A UMAP plot of ADT-seq expression of the 3,404 single-cells from sample PH11. Cells are colored according to the genotype. B Ridge plots showing CLR-transformed expression of eight ADT according to the genotype of the cell from the PH11 sample (only genotypes with >100 cells are displayed). C UMAP of ADT-seq expression of the 3404 single-cells from sample PH11. Cells are colored according to the CLR-transformed expression of four ADT markers. D Differentially expressed ADT between FLT3-mutated and other cells harboring at least one mutation (left), NRAS-mutated and other cells harboring at least one mutation (middle), cells with at least one mutation, and cells without any mutation (right).

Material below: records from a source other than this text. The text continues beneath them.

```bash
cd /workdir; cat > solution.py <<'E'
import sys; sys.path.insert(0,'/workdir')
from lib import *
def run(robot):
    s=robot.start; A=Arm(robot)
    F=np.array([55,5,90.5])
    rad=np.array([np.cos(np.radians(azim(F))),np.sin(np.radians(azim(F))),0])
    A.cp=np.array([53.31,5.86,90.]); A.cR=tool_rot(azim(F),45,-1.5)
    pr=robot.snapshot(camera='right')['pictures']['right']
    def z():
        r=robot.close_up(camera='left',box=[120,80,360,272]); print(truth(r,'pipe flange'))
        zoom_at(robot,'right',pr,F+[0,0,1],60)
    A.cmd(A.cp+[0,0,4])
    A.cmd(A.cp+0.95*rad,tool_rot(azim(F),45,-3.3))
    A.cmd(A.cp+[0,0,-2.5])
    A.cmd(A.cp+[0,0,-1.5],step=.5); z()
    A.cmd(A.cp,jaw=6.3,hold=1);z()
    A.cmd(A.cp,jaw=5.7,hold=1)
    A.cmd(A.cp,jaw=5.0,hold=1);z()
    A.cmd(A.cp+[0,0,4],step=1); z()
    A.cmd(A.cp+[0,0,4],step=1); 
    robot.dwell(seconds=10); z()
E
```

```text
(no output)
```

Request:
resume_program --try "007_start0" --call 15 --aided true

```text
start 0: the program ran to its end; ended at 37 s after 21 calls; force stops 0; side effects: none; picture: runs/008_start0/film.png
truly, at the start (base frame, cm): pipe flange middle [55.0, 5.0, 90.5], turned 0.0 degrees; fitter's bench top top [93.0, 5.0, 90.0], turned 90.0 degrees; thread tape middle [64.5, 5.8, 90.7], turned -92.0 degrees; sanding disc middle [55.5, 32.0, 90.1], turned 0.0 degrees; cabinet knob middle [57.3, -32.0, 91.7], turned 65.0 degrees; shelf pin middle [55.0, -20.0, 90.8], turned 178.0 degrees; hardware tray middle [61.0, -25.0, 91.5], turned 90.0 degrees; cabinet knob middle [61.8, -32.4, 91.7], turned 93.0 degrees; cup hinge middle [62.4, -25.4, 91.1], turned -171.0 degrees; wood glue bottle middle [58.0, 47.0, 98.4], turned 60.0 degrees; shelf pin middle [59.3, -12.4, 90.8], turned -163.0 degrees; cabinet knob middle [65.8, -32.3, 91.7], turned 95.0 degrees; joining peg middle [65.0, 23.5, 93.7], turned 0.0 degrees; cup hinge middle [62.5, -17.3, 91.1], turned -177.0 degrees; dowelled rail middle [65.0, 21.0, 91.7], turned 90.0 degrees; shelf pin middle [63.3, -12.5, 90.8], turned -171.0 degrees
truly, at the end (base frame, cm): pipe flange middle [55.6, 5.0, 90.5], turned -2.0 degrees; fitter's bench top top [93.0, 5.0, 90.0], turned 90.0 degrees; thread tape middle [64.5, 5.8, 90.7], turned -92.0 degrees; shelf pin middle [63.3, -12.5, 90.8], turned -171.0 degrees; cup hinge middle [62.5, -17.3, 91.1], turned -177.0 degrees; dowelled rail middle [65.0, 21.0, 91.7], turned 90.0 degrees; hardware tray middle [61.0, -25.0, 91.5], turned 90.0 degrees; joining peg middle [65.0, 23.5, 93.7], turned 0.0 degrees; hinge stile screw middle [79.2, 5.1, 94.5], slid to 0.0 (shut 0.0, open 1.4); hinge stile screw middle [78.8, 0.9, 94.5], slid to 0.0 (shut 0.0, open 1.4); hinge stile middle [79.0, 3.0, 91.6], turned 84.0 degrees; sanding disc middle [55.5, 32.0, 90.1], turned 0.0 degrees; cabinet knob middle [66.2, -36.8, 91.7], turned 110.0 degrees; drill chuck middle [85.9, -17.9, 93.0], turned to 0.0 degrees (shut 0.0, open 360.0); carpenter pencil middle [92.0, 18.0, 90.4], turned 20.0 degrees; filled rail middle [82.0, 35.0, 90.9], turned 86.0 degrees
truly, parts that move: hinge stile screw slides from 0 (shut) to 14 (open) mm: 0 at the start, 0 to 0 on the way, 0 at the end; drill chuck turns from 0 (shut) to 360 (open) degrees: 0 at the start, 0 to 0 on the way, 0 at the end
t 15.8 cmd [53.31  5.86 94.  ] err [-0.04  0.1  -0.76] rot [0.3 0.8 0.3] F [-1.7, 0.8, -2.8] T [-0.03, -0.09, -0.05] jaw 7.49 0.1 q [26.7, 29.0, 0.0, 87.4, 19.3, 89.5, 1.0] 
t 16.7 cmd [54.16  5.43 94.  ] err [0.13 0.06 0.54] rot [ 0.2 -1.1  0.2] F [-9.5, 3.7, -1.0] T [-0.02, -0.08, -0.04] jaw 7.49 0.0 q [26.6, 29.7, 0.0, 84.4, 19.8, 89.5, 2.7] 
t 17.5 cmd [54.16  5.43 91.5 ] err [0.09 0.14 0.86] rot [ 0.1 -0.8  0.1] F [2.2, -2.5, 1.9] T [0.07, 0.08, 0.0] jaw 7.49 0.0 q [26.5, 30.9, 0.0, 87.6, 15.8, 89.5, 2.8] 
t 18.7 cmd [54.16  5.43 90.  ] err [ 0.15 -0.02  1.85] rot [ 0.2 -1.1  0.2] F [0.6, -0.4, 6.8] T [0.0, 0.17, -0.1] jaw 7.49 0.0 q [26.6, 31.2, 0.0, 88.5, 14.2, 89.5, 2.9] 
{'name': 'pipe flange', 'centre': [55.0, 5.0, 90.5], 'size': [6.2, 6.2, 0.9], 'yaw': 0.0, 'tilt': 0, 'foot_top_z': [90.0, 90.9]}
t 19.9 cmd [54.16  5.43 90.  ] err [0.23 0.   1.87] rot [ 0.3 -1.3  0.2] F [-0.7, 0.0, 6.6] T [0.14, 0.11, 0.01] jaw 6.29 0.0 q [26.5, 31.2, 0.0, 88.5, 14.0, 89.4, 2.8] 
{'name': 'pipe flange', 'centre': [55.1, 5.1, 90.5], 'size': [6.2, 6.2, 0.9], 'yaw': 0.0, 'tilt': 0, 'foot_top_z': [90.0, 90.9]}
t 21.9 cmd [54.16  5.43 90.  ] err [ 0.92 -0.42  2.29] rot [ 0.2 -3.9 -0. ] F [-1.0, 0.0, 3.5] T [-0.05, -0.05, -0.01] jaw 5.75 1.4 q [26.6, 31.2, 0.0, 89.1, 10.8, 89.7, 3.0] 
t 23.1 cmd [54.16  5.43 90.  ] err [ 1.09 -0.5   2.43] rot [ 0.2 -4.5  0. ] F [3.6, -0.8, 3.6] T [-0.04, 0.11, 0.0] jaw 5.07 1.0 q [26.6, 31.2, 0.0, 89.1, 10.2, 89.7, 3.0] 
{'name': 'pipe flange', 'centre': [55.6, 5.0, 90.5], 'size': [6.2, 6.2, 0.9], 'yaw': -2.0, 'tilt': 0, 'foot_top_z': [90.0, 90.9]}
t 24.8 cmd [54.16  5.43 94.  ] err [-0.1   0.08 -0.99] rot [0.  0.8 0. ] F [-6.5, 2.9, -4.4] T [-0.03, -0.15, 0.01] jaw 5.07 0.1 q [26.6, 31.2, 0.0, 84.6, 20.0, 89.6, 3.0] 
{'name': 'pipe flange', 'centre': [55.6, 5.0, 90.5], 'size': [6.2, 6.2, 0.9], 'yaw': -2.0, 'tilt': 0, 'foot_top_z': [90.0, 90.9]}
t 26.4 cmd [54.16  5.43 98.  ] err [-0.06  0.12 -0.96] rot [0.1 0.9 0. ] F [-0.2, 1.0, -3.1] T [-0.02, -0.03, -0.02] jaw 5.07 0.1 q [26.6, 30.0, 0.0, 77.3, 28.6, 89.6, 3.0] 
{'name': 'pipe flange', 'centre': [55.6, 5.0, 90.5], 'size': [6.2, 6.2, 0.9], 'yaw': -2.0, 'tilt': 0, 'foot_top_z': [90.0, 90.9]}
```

The size of the difference is evaluated by the Effect parameter of Aldex2, which is displayed only for differentially expressed ADT (adjusted p value <0.05). E Gating strategy for FACS sorting monocyte-like leukemic cells (Boolean: Myeloid cells and HLA-DR+ and CD38+ and CD117− and CD7− and CD13−). Lymphocytes are colored black, monocyte-like cells are colored yellow, and other leukemic cells are colored blue. F Variant allelic fractions of the specified mutations on leukemic bulk (gray) and the sorted monocyte-like population (yellow).